Simon Henry is the frontrunner among analysts to become the next chief executive officer of Royal Dutch Shell Plc (RDSA) after Peter Voser unexpectedly announced his resignation next year from Europe’s biggest oil company.
Henry, Shell’s chief financial officer, was tipped as a candidate by Macquarie Capital Europe and RBC Capital Markets to succeed Voser. Marvin Odum, Shell’s U.S. chief, and Andy Brown, head of upstream, may also be contenders.
Voser, 54, will leave the company in the first half of 2014 after five years. Since he took over in July 2009, Shell’s shares in London have risen 46 percent, outperforming most of their peers, as Voser cut costs, sold assets and reversed a seven-year decline in output. He also oversaw the company’s biggest ever investment, a gas-to-liquids plant in Qatar.
“Voser has done quite an admirable job,” said Macquarie’s Jason Gammel. “Shell has a deep bench of high-quality people. It’s normally the kind of company that would promote from within.”
Henry, 51, told journalists today that Shell’s nomination committee will look at both internal and external candidates for a replacement. He declined to comment on whether his name would be considered.
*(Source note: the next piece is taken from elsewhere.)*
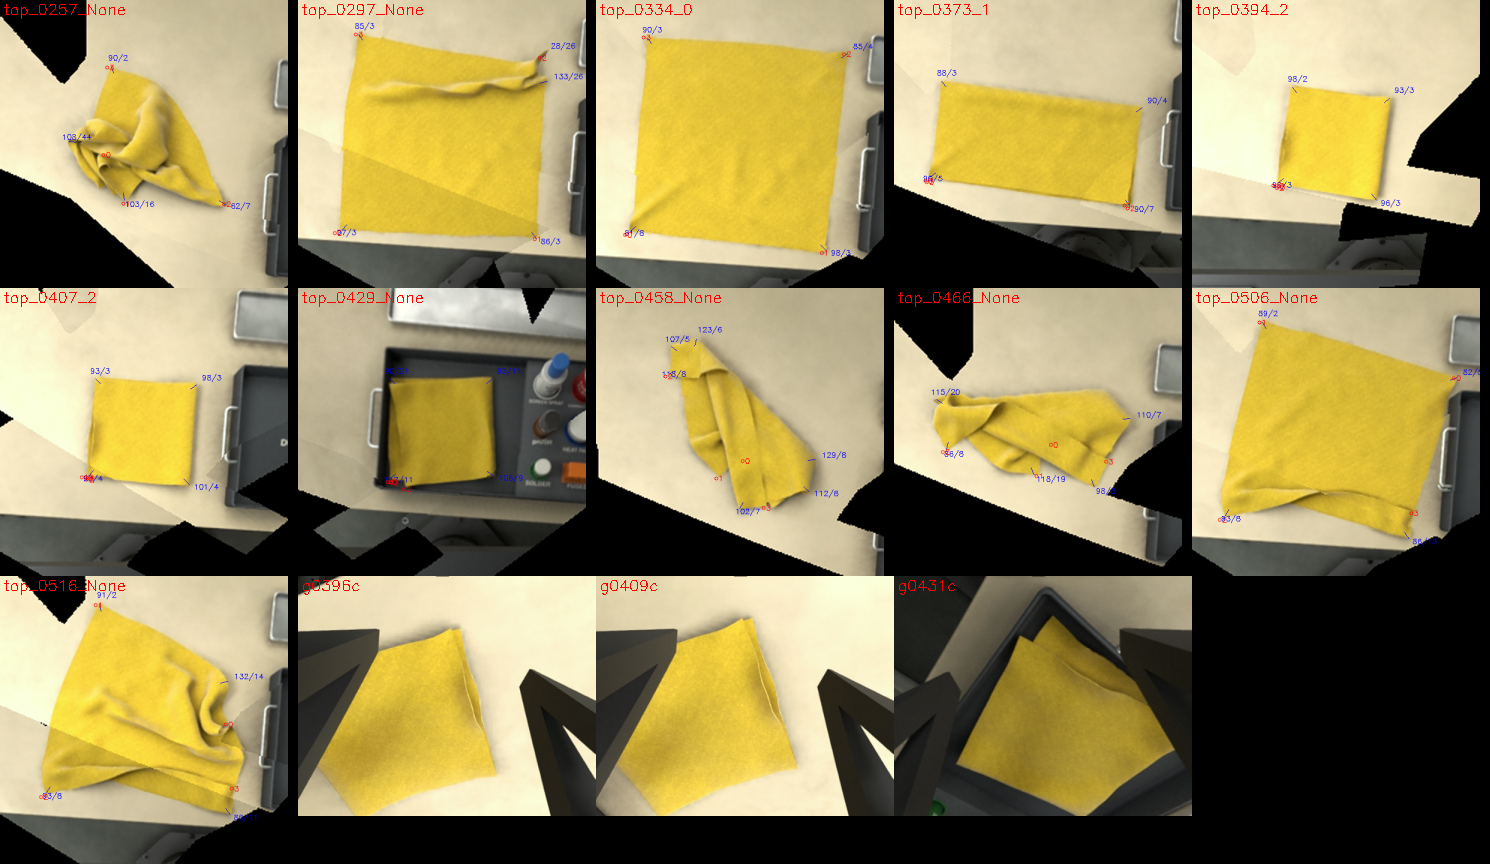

A Cambridge University graduate and British citizen, Henry succeeded Voser as CFO in 2009 after serving as an executive vice-president for finance of the exploration and production division. He started as an engineer in the Stanlow refinery in the U.K. and was in charge of finance for units in Egypt and Asia before becoming head of investor relations in 2001.
The nomination and succession committee is led by Jorma Ollila, the former CEO of mobile phone maker Nokia Oyj who is also the chairman of Shell’s board. Former Deutsche Bank AG CEO Josef Ackermann and Hans Wijers, previously CEO of Europe’s biggest paintmaker Akzo Nobel NV, are also on the committee.
Voser, a Swiss national who started working for Shell in 1982 and was CFO for five years before taking over the top job, said he’s retiring for personal reasons. He is “essentially looking for a lifestyle change,” Henry said. Voser didn’t join the conference call to discuss first quarter earnings, which unexpectedly rose.
Under Voser, Shell outperformed most of its rivals among the world’s biggest five oil companies. The 46 percent gain in the share price compares with a 25 percent increase for Exxon Mobil Corp. and declines for European peers BP Plc and Total SA. Only Chevron Corp. has done better, gaining 82 percent since July 1, 2009, the day Voser started.
When he took over from Jeroen van der Veer, who retired at 61, the company was still recovering from a scandal where it had overstated its reserves, leading to lawsuits from investors and regulators.
Profitable investments such as the $19 billion Pearl gas- to-liquids plant in Qatar have bolstered returns at Shell. The company raised its dividend for the first time since 2009 last year and raised it again for the first quarter. It plans to raise volumes to about 4 million barrels of oil equivalent a day as early as 2017.
“Voser has been very good at providing processes for the company,” said RBC’s Peter Hutton. “I’m sure the succession process will be equally well-organized.”